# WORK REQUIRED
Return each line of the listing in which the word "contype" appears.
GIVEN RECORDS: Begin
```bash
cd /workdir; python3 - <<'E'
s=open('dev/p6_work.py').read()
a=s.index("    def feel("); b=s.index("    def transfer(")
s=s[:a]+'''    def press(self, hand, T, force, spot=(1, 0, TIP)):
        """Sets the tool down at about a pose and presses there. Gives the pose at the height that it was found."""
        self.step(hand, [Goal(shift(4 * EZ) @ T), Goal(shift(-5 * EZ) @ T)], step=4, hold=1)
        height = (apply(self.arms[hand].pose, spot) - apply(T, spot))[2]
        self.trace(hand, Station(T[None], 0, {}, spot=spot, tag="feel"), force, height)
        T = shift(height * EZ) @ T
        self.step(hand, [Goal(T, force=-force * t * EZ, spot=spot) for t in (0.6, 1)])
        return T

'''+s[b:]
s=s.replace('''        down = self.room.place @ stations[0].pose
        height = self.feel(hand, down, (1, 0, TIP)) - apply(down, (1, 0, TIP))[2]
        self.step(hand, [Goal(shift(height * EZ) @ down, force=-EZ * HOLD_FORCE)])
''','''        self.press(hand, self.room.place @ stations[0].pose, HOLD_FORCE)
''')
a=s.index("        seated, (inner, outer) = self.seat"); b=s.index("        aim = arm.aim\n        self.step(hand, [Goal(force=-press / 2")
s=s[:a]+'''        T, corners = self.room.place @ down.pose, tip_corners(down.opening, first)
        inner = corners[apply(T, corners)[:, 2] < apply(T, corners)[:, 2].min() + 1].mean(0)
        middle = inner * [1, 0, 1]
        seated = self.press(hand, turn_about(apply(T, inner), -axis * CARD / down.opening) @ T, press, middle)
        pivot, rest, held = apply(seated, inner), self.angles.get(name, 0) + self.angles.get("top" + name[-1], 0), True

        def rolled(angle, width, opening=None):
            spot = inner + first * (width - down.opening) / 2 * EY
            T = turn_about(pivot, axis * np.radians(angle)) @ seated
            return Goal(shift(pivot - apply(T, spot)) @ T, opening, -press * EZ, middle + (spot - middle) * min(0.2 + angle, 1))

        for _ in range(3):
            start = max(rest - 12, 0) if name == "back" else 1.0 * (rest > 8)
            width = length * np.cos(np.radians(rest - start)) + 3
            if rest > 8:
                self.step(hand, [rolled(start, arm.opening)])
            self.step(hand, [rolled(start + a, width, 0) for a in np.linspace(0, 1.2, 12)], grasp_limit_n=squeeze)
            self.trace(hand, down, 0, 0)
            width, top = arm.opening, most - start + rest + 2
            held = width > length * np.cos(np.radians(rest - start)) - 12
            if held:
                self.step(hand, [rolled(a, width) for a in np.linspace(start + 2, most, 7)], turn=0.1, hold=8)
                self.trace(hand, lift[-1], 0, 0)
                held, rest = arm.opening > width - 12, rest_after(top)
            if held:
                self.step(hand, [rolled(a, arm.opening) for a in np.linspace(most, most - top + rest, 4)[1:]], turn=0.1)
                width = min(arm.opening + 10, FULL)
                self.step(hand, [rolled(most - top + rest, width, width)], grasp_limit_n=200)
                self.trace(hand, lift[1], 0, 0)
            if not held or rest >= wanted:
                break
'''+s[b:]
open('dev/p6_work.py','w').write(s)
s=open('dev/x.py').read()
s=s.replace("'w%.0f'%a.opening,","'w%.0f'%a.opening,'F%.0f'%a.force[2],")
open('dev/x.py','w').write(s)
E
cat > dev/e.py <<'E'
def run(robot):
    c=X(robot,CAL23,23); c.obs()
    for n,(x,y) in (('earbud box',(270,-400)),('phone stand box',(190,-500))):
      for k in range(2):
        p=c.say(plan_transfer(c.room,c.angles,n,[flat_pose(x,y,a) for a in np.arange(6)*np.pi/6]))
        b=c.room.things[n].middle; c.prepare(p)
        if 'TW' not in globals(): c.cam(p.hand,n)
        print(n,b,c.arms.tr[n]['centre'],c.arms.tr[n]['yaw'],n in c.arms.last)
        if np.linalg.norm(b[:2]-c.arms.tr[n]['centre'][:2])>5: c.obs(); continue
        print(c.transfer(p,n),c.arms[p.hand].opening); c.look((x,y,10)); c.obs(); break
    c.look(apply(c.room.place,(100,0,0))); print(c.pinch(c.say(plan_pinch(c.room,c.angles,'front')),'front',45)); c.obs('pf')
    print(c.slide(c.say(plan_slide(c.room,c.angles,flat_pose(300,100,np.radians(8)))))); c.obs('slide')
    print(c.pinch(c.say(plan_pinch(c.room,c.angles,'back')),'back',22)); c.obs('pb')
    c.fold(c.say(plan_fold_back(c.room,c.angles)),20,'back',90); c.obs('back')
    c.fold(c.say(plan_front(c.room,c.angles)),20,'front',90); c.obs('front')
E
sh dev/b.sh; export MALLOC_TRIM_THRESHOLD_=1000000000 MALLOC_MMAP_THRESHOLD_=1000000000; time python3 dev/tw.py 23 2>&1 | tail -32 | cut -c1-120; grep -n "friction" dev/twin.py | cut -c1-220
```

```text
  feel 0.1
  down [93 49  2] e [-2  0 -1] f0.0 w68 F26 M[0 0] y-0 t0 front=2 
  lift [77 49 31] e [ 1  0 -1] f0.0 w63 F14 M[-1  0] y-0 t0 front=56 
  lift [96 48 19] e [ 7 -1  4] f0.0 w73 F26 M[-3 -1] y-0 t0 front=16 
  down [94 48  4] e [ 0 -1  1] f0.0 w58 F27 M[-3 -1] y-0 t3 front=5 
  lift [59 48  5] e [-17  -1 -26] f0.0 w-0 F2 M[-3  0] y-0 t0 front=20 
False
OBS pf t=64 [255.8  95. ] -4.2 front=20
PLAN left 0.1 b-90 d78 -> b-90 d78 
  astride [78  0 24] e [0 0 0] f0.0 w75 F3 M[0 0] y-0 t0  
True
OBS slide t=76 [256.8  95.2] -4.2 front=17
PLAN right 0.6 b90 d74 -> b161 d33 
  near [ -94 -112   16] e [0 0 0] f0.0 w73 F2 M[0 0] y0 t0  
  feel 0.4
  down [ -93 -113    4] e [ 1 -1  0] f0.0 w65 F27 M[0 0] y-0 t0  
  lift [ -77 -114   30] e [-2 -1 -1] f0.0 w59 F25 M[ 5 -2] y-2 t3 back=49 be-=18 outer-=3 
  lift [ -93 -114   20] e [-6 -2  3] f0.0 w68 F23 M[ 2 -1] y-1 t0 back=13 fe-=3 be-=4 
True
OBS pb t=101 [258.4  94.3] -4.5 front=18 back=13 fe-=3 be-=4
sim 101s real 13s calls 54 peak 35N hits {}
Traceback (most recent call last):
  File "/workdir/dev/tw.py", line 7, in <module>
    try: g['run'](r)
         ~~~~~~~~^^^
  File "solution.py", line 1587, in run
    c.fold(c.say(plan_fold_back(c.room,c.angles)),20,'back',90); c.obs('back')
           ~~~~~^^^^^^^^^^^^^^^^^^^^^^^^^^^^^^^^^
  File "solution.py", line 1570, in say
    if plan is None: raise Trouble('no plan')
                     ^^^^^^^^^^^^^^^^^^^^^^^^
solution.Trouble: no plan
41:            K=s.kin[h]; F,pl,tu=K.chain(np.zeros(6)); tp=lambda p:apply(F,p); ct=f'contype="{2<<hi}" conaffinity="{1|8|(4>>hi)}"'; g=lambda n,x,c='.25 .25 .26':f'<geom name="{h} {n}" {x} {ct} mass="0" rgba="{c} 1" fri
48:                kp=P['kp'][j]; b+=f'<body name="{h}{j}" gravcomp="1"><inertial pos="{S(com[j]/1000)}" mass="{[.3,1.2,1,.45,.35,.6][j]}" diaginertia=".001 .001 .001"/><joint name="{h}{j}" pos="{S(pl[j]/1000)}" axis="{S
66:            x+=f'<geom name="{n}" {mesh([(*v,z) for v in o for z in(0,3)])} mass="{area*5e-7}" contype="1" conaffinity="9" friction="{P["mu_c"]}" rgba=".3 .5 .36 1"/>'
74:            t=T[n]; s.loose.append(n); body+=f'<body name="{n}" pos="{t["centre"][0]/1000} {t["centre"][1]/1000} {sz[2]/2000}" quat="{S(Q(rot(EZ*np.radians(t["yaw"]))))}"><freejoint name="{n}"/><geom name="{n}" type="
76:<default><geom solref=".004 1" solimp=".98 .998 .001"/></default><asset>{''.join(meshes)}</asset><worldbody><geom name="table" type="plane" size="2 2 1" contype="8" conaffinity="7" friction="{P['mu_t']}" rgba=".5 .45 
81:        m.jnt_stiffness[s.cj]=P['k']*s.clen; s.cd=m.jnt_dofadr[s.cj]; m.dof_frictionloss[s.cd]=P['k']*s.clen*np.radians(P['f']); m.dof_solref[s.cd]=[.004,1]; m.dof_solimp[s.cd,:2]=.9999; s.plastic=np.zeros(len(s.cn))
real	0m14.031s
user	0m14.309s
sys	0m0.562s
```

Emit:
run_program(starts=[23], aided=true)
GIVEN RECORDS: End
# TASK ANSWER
41:            K=s.kin[h]; F,pl,tu=K.chain(np.zeros(6)); tp=lambda p:apply(F,p); ct=f'contype="{2<<hi}" conaffinity="{1|8|(4>>hi)}"'; g=lambda n,x,c='.25 .25 .26':f'<geom name="{h} {n}" {x} {ct} mass="0" rgba="{c} 1" fri
66:            x+=f'<geom name="{n}" {mesh([(*v,z) for v in o for z in(0,3)])} mass="{area*5e-7}" contype="1" conaffinity="9" friction="{P["mu_c"]}" rgba=".3 .5 .36 1"/>'
76:<default><geom solref=".004 1" solimp=".98 .998 .001"/></default><asset>{''.join(meshes)}</asset><worldbody><geom name="table" type="plane" size="2 2 1" contype="8" conaffinity="7" friction="{P['mu_t']}" rgba=".5 .45 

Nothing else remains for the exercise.